La finalità di marketing come punto cruciale
Il tema della conservazione dei dati personali diventa cruciale quando gli stessi vengono trattati per finalità di marketing. L’indicazione di 24 mesi sembrava risolvere il dilemma, ma le società spesso ritengono quest’arco temporale troppo limitato.
Attualmente, se si intende aumentare considerevolmente la durata è consigliabile effettuare una valutazione di impatto (“Data protection impact assessment”) in applicazione del principio di accountability.
Benetton, alla stregua di molti operatori del settore della moda (doc. web 2920245 del 7 novembre 2013, doc. web 2547834 del 30 maggio 2013 e doc. web 2499354 del 24 aprile 2013), aveva indicato nelle proprie informative che i “servizi sono stati strutturati senza una durata o scadenza prestabilita, al fine di permettere all’utente di poterne fruire ininterrottamente nel tempo, in considerazione anche della tipologia di prodotti offerti dalla Società e della frequenza degli acquisti dei clienti che, in genere, sono effettuati anche a distanza di tempo”.
Tuttavia, la giustificazione non è stata ritenuta sufficiente dal Garante che ha contestato l’eccessività del periodo di conservazione per le anzidette finalità essendo presenti ricchi dettagli riferiti ai gusti e alle preferenze e quindi alle abitudini di consumo del cliente.
Mantenere dati per più tempo senza violare il GDPR
La vicenda di Benetton è solo uno degli esempi che dimostra la rilevanza del tema della conservazione dei dati.
In termini di accountability vediamo quale potrebbe essere un percorso per determinare il periodo di conservazione dei dati:
- Si dovrebbe giustificare la scelta sulla base dei tempi medi per portare a termine l’attività che si svolge. Ad esempio, parlando del settore dell’abbigliamento, la tempistica media per la vendita di una capo di vestiario non sarà mai pari a quella di una società immobiliare.
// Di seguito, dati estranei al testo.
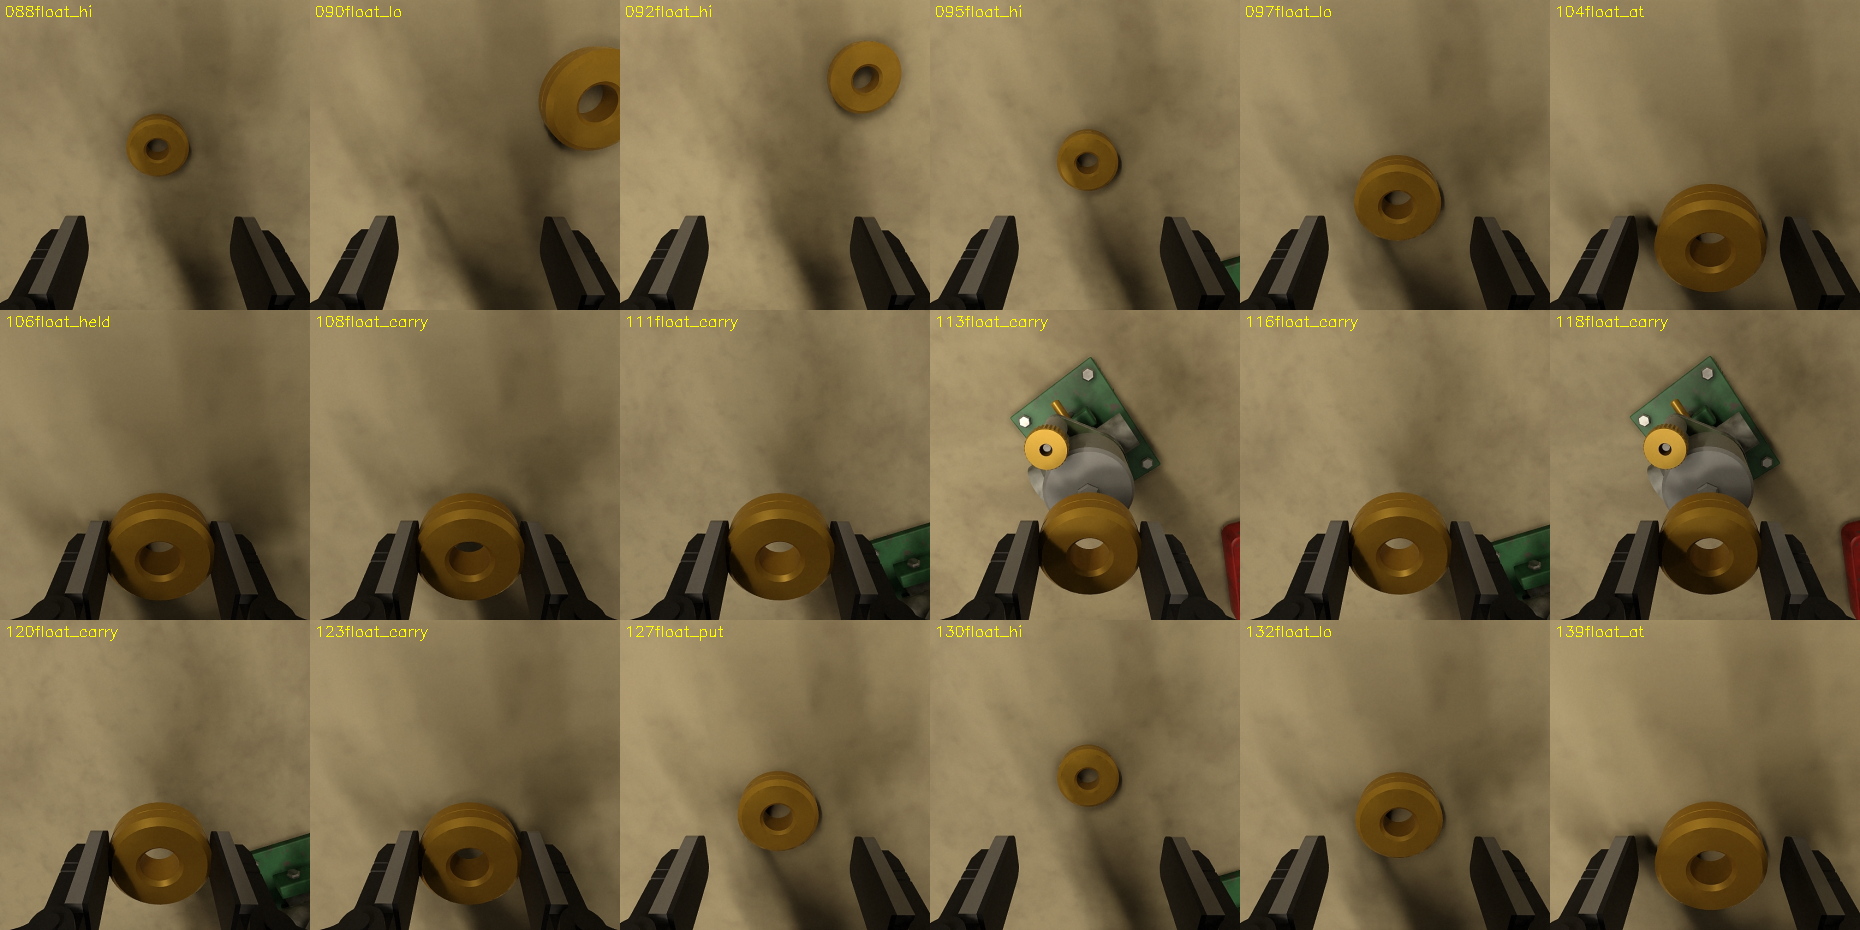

- Bisognerebbe distinguere tra le varie attività per cui si determina il periodo di conservazione. Si parla di finalità di marketing sia quando si inviano e-mail di recall, sia quando si invia una newsletter mensile. Queste e-mail hanno scopi diversi: far proseguire nell’acquisto, tenere informati su prodotti e/o servizi simili o acquisire maggiori dati sui potenziali clienti. La società dovrebbe ragionare in modo più granulare in merito a queste informazioni.
- Sarebbe consigliato evitare tempi eccessivi, esponendo i dati personali ad un rischio potenziale più elevato di potenziale violazione.
Infine, è necessario ricordare che il periodo di conservazione deve essere specificato sia nel registro dei trattamenti che nell‘informativa privacy e che sarebbe consigliabile la redazione di una policy interna in tema di data retention.
Conclusione
Adottare una soluzione rispetto ad un’altra è una decisione interna aziendale legata ad una logica di accettazione del rischio e, pertanto, è opportuno valutare tutte le indicazioni dell’Autorità Garante per evitare sanzioni per importi che potrebbero anche essere superiori a quelle previste nel caso in esame.